Al cabo de casi dos horas de viaje, la carretera enfiló cuesta abajo hasta que apareció ante ellos el brillante azul de un gran lago. En su orilla se alzaba un edificio de madera de aspecto anticuado, junto a una amplia playa de arena y un gran embarcadero cuadrado que se adentraba en el agua. Varios grupos de niños jugaban en la arena, nadaban y saltaban de un trampolín a gran altura. Era como si alguien hubiera colocado ante los ojos de Kennicott una postal de una escena de verano perfecta.
La carretera se desvió del lago y subió rápidamente a través de una gran trinchera en la roca. Sendas placas de granito cortado a pico emparedaron la carretera, reemplazando en un abrir y cerrar de ojos la bucólica escena estival.

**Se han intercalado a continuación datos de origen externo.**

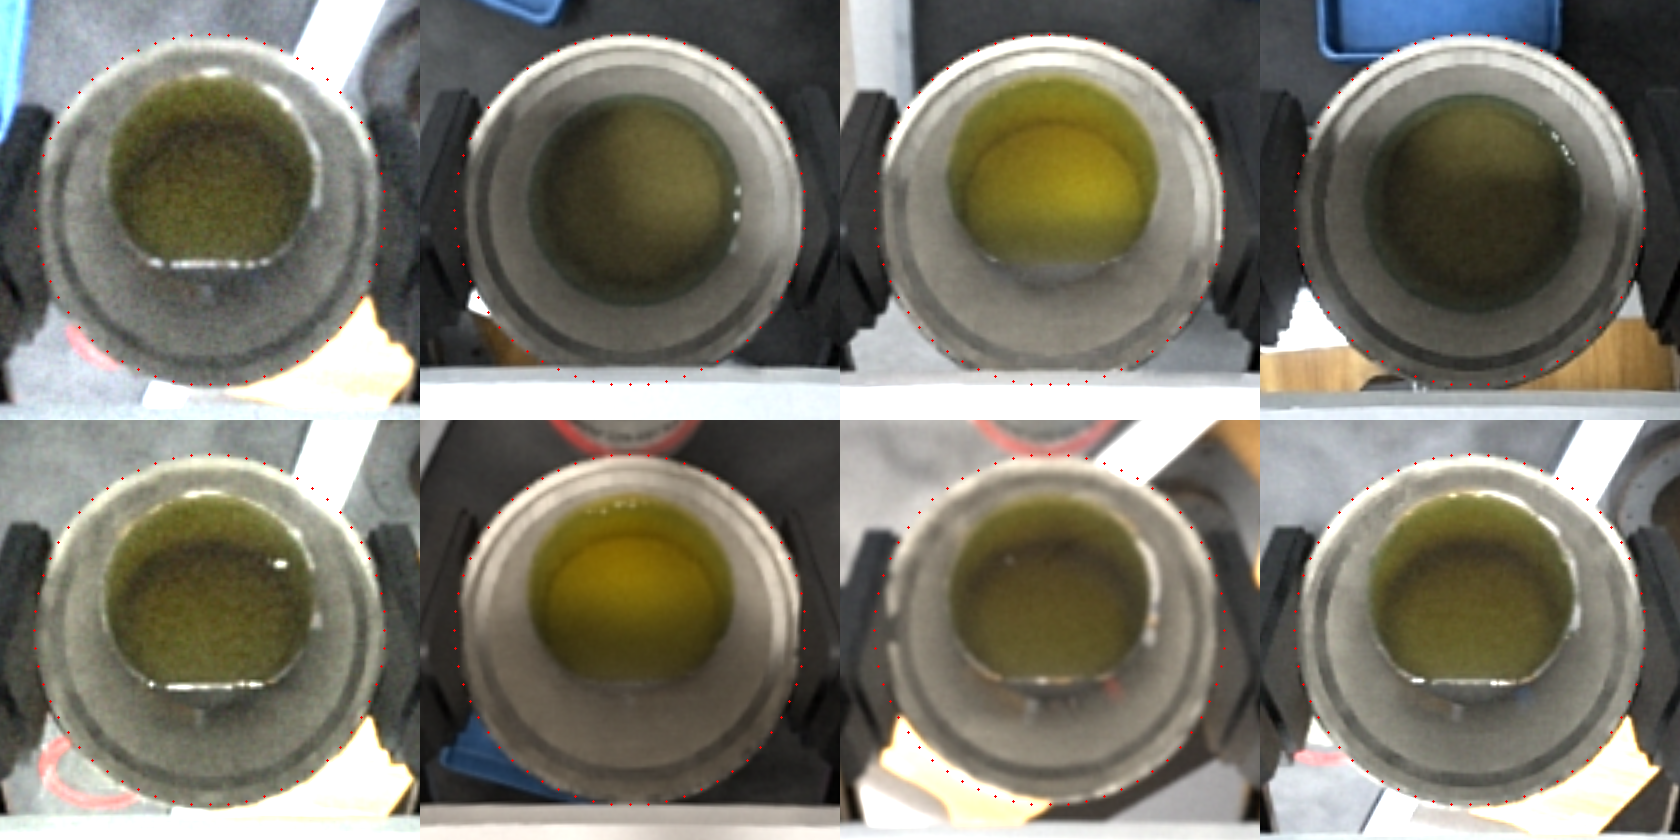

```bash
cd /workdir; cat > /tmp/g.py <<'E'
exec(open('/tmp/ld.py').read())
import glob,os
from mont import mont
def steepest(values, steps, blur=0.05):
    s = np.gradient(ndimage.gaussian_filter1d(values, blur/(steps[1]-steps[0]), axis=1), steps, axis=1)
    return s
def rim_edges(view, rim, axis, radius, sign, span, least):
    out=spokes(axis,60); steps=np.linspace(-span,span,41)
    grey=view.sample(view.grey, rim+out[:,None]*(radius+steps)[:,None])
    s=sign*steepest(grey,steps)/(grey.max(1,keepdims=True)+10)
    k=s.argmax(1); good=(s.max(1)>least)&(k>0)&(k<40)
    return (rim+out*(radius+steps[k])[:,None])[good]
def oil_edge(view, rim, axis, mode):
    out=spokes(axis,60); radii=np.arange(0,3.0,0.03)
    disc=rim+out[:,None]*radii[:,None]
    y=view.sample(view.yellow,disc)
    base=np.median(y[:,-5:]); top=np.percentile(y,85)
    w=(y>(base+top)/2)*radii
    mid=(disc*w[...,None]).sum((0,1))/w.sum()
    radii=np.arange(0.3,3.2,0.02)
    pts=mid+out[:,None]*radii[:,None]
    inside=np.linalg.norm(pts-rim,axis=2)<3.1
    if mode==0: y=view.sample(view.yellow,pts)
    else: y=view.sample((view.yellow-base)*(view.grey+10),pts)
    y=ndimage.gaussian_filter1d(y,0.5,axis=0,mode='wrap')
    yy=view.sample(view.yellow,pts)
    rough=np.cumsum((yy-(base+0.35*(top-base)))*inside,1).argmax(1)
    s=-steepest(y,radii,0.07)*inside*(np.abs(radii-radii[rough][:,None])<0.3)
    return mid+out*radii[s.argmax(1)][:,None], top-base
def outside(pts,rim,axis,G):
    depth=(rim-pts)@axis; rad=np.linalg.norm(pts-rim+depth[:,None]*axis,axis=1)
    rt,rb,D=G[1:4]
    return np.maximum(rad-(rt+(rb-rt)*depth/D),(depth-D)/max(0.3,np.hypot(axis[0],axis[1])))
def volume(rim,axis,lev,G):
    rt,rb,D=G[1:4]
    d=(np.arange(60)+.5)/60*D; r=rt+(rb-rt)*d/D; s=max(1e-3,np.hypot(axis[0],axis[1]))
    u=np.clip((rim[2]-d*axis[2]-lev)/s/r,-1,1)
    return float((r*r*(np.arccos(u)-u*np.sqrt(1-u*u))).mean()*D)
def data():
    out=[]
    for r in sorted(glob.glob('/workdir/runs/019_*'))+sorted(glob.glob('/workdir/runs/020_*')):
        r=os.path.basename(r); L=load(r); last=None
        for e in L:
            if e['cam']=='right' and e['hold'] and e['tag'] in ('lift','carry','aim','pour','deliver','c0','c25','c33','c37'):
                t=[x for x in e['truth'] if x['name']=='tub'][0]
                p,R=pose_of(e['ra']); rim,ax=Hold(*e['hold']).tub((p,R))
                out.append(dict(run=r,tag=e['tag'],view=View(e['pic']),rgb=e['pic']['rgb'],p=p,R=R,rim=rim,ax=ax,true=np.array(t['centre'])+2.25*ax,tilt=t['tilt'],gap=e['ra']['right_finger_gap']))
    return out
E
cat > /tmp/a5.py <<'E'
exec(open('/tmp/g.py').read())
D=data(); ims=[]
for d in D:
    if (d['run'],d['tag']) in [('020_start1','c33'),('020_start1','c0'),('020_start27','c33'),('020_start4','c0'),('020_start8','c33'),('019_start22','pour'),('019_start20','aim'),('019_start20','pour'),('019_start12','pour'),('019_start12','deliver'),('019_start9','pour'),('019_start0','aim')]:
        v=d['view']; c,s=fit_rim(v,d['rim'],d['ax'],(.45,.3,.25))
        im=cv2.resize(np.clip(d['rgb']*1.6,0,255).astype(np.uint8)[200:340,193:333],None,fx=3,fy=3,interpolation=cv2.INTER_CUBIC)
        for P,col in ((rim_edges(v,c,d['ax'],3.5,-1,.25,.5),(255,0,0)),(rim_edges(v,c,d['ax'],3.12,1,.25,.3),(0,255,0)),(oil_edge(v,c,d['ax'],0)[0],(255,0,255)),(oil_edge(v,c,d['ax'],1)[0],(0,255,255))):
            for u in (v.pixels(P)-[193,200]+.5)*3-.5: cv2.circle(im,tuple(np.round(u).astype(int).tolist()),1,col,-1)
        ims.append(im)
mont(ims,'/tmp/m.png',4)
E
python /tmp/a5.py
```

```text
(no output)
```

Kennicott había intentado averiguar más sobre el esquivo detective, pero siempre había pinchado en hueso. Greene se había criado en Toronto, había ingresado en el cuerpo con casi treinta años y había ascendido rápidamente. Hacía unos años, había pasado algo -Kennicott no lograba descubrir qué- y Greene se tomó una larga excedencia. Sus padres eran supervivientes del Holocausto. El padre de Greene, que había sido zapatero, estaba echando una mano en la investigación del asesinato de su hermano, que era el único caso de Greene sin resolver. ¿Greene estaba soltero, casado, divorciado? ¿Tenía hijos? ¿Hermanos? Un misterio.
– Un verano, mis padres me mandaron aquí de campamento -comentó Greene. Era muy raro que el detective comentara algo de su vida.
– ¿Le gustó? -preguntó Kennicott. Greene se encogió de hombros.
– Tenga, écheles un vistazo -dijo, entregándole varios papeles que sacó de la cartera.
El primero era una copia del expediente de tráfico de Jared Cody, con domicilio en 55 Pine Street, Haliburton, Ontario. Sin antecedentes penales. Sin multas destacables. Sólo un par de denuncias por exceso de velocidad.
– ¿Quién es? -preguntó Kennicott.
– Un tipo que estaba siempre en el café durante mis visitas. Es otra de mis malas costumbres: me dedico a anotar matrículas. La última vez que estuve allí, anoté la suya en el dorso de un recibo de una crema para la dentadura postiza que había comprado para mi padre. Ayer hice una búsqueda e imprimí el resultado. Mire las otras hojas.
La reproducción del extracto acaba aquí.